Марья Кузьминишна, была бодра духомъ, но и ее одолѣвали заботы. Все было заложено и продано, что только возможно было заложить и продать, далѣе тянуть такъ оказывалось невозможнымъ, тѣмъ болѣе, что въ будущемъ предвидѣлась нужда еще большая: -- годъ приходилъ къ концу и предстояла печальная необходимость все таки выйти въ отставку и остаться на одной пенсіи. Кредитъ лопнулъ окончательно, хозяинъ дома отказалъ отъ квартиры, а такъ какъ онъ былъ вмѣстѣ съ тѣмъ и лавочникомъ, то кстати закрылъ кредитъ и въ лавкѣ. Разъ какъ-то утромъ, кухарка Арина влетѣла въ спальню, гдѣ одѣвалась Марья Кузьминишна, и объявила, что въ лавочкѣ не отпустили на книжку ни хлѣба, ни капусты, а въ мясной прогнали ее прочь, сказавъ, чтобы безъ денегъ не приходила.
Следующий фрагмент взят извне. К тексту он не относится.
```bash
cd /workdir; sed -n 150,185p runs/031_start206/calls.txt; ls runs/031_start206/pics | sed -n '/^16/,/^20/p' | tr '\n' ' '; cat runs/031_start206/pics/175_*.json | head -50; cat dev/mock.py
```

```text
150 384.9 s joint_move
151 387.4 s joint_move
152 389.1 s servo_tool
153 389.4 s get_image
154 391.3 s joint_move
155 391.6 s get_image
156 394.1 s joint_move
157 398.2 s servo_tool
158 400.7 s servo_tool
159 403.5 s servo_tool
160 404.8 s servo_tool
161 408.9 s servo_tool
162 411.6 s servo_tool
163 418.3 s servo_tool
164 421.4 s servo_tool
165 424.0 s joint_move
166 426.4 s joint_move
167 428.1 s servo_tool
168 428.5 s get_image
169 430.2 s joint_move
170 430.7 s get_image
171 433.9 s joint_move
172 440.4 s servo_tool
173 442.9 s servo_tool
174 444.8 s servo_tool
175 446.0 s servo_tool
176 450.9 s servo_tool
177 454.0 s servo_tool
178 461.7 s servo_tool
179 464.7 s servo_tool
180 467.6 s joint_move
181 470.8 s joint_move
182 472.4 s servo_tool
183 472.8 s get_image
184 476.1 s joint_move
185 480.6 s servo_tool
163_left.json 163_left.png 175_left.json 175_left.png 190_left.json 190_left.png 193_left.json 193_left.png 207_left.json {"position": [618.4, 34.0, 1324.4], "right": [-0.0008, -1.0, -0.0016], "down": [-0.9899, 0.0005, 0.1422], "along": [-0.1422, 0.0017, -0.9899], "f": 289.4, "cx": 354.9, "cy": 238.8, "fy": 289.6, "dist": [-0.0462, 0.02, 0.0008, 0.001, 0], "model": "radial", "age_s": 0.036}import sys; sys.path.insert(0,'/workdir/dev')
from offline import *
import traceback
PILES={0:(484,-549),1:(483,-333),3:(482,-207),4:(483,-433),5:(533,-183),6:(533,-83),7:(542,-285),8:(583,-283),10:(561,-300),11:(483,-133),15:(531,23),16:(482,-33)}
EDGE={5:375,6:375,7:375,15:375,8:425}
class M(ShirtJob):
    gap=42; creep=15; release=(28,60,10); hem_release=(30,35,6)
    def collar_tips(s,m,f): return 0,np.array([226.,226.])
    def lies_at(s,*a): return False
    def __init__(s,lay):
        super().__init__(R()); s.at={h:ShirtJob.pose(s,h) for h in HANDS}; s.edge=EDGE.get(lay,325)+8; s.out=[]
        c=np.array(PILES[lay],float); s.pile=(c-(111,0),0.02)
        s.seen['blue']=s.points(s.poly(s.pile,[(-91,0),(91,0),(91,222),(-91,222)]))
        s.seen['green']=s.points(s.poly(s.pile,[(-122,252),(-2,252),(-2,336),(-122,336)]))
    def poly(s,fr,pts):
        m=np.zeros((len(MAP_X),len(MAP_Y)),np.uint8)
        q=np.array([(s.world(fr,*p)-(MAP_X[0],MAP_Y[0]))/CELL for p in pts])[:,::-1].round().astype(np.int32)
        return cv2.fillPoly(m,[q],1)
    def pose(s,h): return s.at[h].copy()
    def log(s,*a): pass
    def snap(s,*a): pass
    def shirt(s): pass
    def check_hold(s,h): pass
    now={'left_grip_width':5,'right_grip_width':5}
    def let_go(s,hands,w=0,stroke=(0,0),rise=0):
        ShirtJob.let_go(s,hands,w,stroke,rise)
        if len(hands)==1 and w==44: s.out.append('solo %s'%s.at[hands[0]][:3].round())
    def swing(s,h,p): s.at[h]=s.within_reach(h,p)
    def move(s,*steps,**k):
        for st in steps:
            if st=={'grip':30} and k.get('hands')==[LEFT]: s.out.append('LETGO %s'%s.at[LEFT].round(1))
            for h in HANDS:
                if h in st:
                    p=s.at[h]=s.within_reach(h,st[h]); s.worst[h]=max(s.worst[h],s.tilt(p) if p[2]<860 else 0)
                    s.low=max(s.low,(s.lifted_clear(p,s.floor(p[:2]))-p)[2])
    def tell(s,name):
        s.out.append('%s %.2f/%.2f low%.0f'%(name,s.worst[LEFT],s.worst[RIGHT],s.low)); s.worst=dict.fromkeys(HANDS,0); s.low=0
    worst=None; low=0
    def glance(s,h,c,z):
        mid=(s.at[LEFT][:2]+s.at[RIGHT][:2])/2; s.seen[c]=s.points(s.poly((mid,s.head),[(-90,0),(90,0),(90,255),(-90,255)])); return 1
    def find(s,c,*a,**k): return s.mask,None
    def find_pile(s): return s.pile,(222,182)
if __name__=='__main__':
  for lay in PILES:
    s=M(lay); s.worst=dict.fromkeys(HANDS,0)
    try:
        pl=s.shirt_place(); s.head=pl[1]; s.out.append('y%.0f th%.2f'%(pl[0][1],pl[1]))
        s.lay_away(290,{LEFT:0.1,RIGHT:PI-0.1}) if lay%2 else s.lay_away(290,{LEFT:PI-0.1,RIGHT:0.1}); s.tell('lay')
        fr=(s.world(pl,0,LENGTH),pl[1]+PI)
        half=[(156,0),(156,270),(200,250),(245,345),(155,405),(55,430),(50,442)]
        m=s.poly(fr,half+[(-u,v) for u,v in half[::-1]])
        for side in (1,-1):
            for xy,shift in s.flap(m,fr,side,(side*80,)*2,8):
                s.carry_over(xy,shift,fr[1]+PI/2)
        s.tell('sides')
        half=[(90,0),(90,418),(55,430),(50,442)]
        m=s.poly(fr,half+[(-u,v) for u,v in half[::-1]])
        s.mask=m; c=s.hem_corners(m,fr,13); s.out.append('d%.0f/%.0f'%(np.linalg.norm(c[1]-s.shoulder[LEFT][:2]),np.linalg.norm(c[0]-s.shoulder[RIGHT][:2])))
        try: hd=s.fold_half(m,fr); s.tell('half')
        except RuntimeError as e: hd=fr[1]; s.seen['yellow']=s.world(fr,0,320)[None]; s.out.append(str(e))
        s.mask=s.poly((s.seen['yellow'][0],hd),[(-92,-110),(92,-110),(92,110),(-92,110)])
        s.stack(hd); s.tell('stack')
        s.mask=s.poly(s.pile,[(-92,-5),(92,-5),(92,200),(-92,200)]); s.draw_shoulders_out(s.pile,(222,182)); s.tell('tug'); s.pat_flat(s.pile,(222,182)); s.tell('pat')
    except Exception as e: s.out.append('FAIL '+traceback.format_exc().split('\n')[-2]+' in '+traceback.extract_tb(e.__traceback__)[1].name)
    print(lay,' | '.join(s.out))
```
-- Какъ хотите, барыня, и меня разсчитайте, срамъ одинъ только!

Какъ ножемъ рѣзнули эти слова по сердцу Марьи Кузьминишны, но она не потерялась и сохранила присутствіе духа.

-- Хорошо,-- сказала она съ достоинствомъ,-- ступай, я сейчасъ размѣняю и дамъ тебѣ.

Но мѣнять было нечего: ни мелкихъ, ни крупныхъ, въ домѣ не было ни копѣйки и предстояла серьезная опасность остаться безъ обѣда. Ей самой это было нипочемъ, но оставить безъ обѣда дѣтей и мужа, бѣднаго Ивана Ивановича, ей казалось невозможнымъ. Къ счастію, его не было въ комнатѣ; она бросилась къ шкапу, выхватила оттуда какое-то старое платье, и, завернувъ его въ салфетку, вышла съ узломъ на улицу. Куда бѣжать? Частный ломбардъ далеко, Арина не поспѣетъ обѣдъ сварить,-- куда же? и она рѣшилась идти въ кассу ссудъ, въ сосѣдней улицѣ. Хозяина не было дома, въ кассѣ сидѣла его жена, грязная, всегда беременная и всегда съ подвязанной щекой. Она съ презрѣніемъ оглядѣла шерстяное поношенное платье Марьи Кузьминишны и предложила за него 2 рубля.

-- Два рубля,-- воскликнула Марья Кузьминишна,-- Бога вы не боитесь, да оно мнѣ 20 стоило!

-- Мало что стоило,-- возразила еврейка, сильно картавя,-- десять лѣтъ тому назадъ стоило.

-- Нѣтъ, не десять, а всего два года.

Но еврейка была неумолима и на всѣ просьбы и увѣщанія согласилась прибавить только одинъ рубль. Волейневолей пришлось оставить платье за три рубля, съ уплатой 6% въ мѣсяцъ и съ сильнымъ рискомъ не выкупить его никогда.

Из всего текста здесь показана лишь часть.